Komisi Eropa menyatakan bahwa pungutan lingkungan dan iklim yang lebih ketat pada impor produk makanan dari negara-negara di luar Uni Eropa tidak bertentangan dengan ketentuan hukum dari organisasi perdagangan dunia WTO. Dengan demikian, Komisi Eropa memberikan sinyal positif pertama kali terkait penerapan yang disebut “klausa cermin” dalam perjanjian perdagangan.
Komisaris Pertanian Janusz Wojciechowski mengusulkan kepada 27 menteri Pertanian dan Pangan pada hari Senin di Luksemburg untuk melakukan uji coba secara “kasus per kasus”. Sebuah laporan uji coba terkait dari Komisi Eropa baru-baru ini telah diterbitkan. Komisi Eropa akan menginformasikan para menteri mengenai konsultasi yang diadakan antara Januari dan Maret dengan para pemangku kepentingan.
Selama ini petani dan peternak telah meminta kriteria produksi yang setara atau pungutan tambahan pada makanan “murah” dari negara non-Uni Eropa, terutama untuk melindungi pasar Eropa sendiri. Namun, penerapan “denda impor” semacam itu tidak diizinkan oleh WTO karena dianggap “mengganggu persaingan” dan “memihak perusahaan domestik”.
Namun saat Uni Eropa memperkenalkan norma baru tentang kesejahteraan hewan, keanekaragaman hayati, dan kesehatan melalui Green Deal dan strategi dari Ladang ke Meja, Uni Eropa berencana untuk mewajibkan kriteria iklim baru yang sama pada impor makanan. Dan jika negara-negara tersebut tidak dapat atau tidak ingin mematuhi, Uni Eropa boleh mengenakan pungutan tambahan untuk mengembalikan “lapangan bermain yang setara”.

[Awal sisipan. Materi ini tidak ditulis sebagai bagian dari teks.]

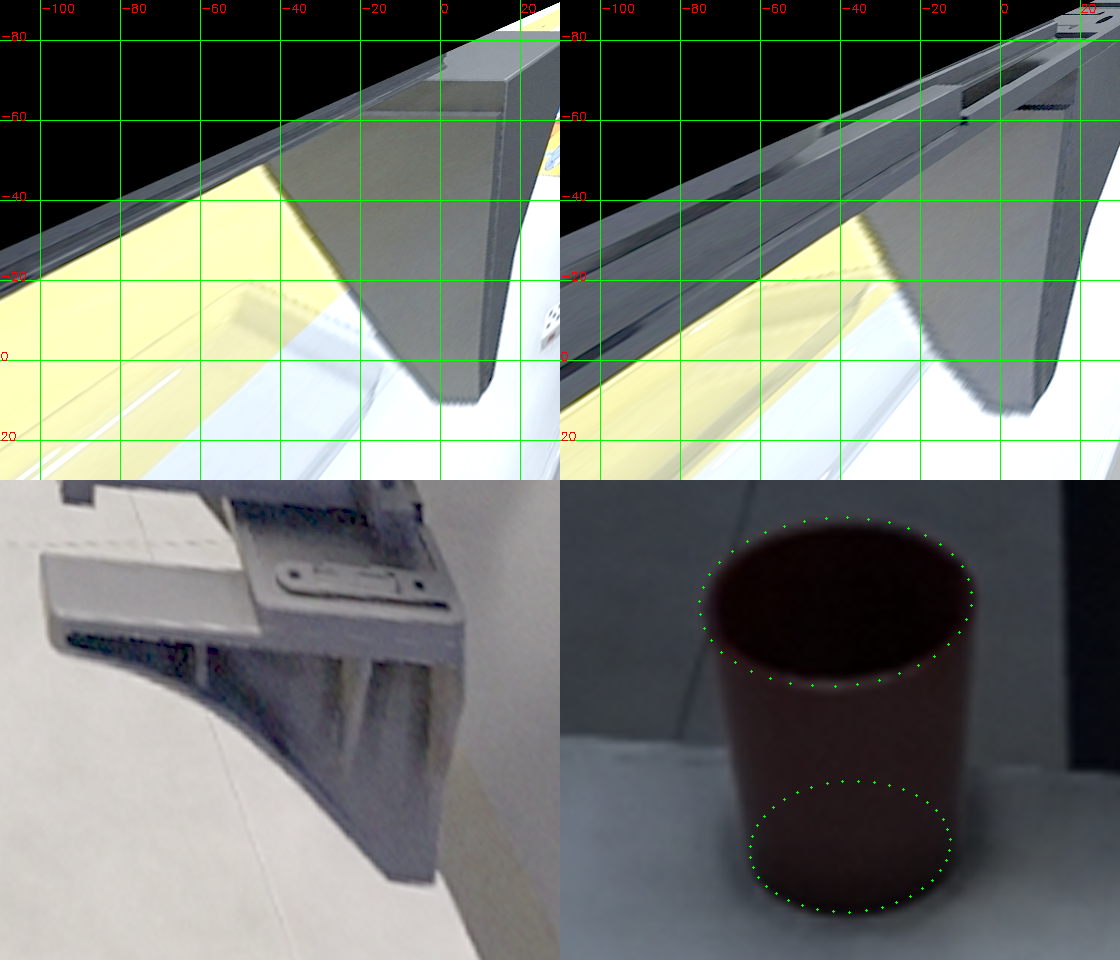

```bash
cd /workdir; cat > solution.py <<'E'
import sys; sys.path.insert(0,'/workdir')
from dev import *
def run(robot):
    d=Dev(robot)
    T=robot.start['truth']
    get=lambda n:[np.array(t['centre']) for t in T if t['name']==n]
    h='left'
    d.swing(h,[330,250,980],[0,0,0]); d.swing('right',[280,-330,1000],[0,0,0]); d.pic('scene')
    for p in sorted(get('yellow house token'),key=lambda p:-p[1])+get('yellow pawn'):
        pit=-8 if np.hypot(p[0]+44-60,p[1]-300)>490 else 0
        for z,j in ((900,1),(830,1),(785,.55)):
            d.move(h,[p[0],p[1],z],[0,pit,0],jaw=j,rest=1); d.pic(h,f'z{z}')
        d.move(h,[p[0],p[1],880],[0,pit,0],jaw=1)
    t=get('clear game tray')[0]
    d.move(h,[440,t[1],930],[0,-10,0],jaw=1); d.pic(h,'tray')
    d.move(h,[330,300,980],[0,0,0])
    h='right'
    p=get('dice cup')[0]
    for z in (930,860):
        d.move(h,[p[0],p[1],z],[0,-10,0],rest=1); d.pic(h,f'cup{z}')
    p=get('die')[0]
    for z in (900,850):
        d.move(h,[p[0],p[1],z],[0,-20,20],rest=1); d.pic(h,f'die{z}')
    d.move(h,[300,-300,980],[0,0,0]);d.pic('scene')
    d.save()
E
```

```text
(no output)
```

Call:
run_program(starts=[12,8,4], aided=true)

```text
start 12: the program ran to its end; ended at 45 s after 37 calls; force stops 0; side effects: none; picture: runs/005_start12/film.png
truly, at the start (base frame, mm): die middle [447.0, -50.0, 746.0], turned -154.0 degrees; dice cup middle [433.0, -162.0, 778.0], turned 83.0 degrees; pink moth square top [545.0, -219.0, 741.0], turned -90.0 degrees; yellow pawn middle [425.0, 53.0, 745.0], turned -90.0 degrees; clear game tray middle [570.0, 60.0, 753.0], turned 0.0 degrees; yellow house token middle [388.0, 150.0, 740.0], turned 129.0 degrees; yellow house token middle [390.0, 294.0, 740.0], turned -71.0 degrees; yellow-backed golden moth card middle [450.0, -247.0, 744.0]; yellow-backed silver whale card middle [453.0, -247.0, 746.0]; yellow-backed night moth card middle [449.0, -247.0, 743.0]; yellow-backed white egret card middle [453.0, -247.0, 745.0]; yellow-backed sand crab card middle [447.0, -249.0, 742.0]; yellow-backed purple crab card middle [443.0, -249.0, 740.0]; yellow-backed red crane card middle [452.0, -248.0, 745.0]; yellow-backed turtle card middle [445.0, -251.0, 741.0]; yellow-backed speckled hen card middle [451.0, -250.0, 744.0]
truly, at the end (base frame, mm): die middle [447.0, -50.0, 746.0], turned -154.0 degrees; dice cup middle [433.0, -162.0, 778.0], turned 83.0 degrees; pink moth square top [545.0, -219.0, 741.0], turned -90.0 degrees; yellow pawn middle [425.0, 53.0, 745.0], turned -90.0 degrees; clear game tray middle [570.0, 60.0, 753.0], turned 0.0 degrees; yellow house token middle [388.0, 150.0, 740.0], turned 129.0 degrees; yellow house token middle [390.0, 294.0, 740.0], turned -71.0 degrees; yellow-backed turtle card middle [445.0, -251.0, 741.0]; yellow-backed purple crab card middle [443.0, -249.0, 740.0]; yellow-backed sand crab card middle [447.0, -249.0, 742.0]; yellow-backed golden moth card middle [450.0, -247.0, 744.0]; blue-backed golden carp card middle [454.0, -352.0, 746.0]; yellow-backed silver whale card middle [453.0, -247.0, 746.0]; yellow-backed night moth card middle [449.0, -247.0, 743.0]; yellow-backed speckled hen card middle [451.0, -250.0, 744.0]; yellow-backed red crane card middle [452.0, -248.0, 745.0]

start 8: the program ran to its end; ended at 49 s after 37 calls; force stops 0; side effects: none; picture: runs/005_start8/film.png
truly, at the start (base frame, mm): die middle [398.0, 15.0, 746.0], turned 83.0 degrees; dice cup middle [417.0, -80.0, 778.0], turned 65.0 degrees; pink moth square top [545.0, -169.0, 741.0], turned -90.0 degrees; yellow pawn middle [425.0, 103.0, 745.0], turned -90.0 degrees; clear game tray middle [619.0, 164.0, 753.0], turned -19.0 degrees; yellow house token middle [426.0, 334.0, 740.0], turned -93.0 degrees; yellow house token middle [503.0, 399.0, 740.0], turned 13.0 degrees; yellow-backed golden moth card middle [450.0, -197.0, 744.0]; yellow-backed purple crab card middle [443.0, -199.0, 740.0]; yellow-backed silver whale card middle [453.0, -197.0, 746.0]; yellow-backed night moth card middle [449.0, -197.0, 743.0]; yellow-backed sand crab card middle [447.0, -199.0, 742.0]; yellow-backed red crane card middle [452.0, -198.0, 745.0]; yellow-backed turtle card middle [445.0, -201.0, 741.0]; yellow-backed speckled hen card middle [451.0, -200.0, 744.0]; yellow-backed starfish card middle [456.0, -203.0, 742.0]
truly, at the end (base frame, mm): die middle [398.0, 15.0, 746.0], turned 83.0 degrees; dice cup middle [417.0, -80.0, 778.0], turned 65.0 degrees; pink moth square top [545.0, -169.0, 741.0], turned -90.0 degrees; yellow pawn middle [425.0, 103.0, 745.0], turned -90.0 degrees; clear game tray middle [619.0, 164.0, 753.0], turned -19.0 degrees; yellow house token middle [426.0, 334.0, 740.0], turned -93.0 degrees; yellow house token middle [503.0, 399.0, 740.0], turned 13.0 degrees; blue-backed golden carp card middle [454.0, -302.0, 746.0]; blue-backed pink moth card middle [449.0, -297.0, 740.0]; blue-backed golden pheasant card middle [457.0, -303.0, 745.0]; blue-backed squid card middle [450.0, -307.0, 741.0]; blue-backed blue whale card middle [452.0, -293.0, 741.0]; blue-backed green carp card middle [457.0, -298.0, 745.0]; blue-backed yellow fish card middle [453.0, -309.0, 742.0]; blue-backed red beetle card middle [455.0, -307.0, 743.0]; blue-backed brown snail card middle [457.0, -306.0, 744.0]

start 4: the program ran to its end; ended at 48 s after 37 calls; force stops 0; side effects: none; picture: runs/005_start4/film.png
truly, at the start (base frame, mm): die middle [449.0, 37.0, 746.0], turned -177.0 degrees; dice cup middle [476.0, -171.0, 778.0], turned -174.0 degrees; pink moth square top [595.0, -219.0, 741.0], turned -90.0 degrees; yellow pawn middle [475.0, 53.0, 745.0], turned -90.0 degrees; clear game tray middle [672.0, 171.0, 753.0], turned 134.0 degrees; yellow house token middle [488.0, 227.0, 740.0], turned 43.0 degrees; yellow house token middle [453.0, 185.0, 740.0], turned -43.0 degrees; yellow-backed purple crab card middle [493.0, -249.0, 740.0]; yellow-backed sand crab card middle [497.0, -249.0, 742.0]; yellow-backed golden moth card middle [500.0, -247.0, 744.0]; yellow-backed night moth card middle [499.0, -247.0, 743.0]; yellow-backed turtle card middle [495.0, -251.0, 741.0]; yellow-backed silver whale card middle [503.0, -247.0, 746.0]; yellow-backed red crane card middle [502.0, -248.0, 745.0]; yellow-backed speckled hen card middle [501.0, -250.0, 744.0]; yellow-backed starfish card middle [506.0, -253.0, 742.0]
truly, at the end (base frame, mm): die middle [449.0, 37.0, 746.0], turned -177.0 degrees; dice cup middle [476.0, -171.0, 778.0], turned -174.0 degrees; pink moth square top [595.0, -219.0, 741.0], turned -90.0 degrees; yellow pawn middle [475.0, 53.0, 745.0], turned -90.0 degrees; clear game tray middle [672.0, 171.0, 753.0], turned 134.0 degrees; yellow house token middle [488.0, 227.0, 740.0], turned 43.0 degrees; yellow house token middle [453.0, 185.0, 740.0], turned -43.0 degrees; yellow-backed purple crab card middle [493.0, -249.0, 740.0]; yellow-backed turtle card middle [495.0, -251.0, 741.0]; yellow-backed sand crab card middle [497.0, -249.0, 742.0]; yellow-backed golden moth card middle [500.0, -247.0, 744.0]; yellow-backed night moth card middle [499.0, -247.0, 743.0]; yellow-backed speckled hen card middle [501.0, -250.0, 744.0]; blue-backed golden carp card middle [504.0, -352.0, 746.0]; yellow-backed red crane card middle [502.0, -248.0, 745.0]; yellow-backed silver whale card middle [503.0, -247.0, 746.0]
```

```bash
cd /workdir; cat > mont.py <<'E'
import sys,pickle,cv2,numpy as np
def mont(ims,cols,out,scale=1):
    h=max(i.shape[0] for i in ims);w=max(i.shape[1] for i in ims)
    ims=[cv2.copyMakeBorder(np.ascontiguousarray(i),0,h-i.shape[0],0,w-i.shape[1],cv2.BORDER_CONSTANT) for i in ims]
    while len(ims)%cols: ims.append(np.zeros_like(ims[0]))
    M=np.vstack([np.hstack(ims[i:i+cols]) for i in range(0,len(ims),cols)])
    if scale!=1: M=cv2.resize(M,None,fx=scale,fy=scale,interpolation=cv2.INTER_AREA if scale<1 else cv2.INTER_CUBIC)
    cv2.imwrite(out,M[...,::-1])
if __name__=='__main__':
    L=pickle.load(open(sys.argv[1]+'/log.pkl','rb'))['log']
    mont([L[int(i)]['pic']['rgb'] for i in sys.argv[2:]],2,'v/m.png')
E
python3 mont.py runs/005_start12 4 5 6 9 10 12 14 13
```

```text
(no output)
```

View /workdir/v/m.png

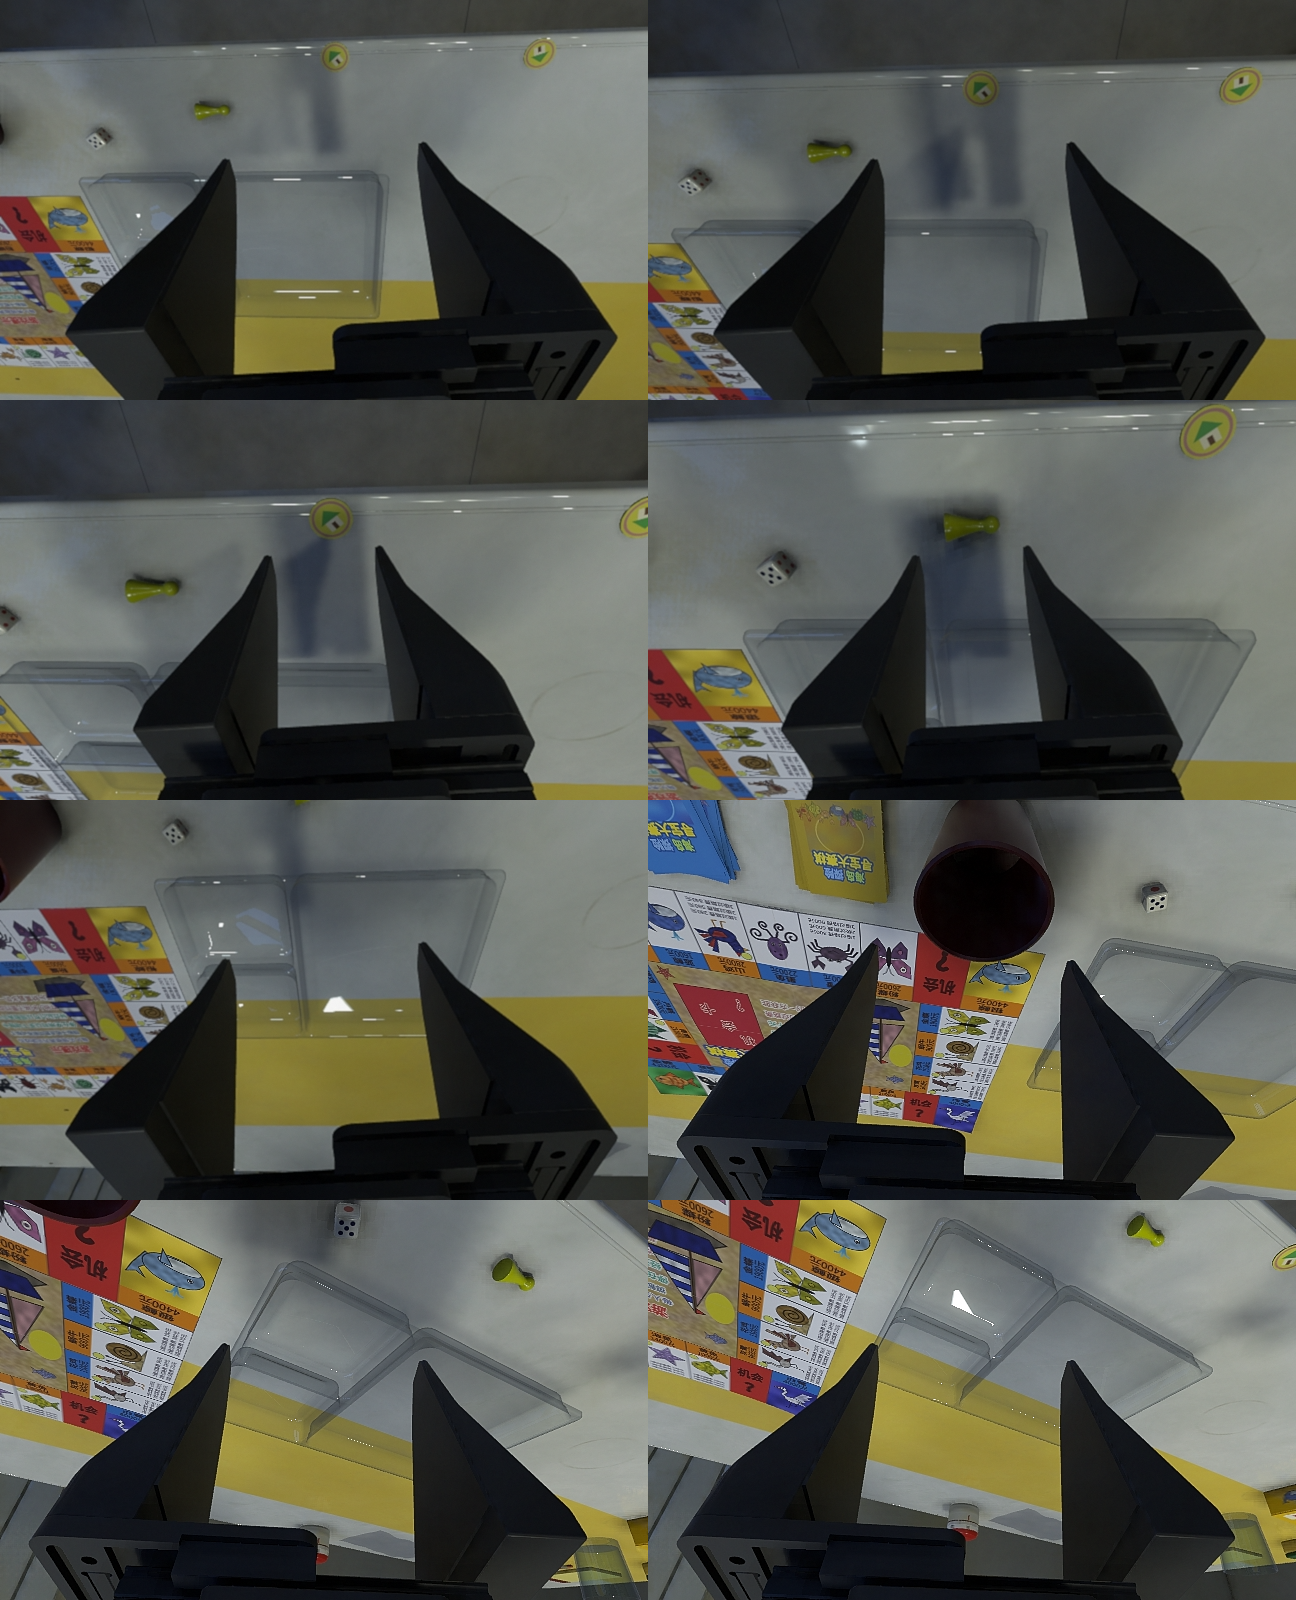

Anggota Parlemen Eropa asal Austria, Simone Schmiedtbauer (ÖVP/EVP), menyebut ini sebagai sebuah “kemenangan tahap”. Untuk pertama kalinya Komisi Eropa memberikan sinyal positif untuk ‘klausa cermin’ dalam perjanjian perdagangan. Terutama Perancis telah mendorong hal ini dengan kuat selama setengah tahun terakhir.
“Komisi Eropa tidak lagi menentang proyek ini. Ini adalah kemenangan tahap yang akan kami jadikan dasar untuk usaha kami selanjutnya,” ujar anggota Parlemen Eropa tersebut. “Sudah waktunya Komisi Eropa memahami tuntutan serikat petani bahwa standar produksi untuk petani Eropa juga harus berlaku bagi produk pertanian dan makanan impor,” jelas Schmiedtbauer dalam sebuah artikel di situs serikat petani Austria STBB.
Untuk menguji keberlakuan hukum secara praktis, harus dilakukan “evaluasi kasus per kasus”. Menteri Pertanian Belanda, Henk Staghouwer, dalam surat kepada parlemen pekan lalu menyatakan bahwa dia juga mendukung pendekatan uji coba “kasus per kasus”.
Namun ia menekankan bahwa bukan hanya kualitas yang menentukan harga, tapi juga terdapat berbagai kondisi di masing-masing negara. “Pada saat yang sama faktor lain, termasuk infrastruktur, pengetahuan dan biaya tenaga kerja juga memengaruhi posisi persaingan akhir perusahaan. Di sini harus diperiksa apa yang memungkinkan di bawah kerangka multilaterali WTO, dan langkah apa yang diinginkan,” kata Staghouwer dalam suratnya ke parlemen.
“Standar produksi yang sama untuk produk impor — itulah yang diminta petani lokal, dan mereka pantas mendapatkannya. Ini memperkuat daya saing petani Eropa dan membantu pendekatan regional di sektor pertanian untuk mencapai terobosan. Konsumen, hewan, lingkungan, dan iklim mendapat manfaat darinya, dan tak kalah penting, tentunya kami para petani,” ujar Schmiedtbauer.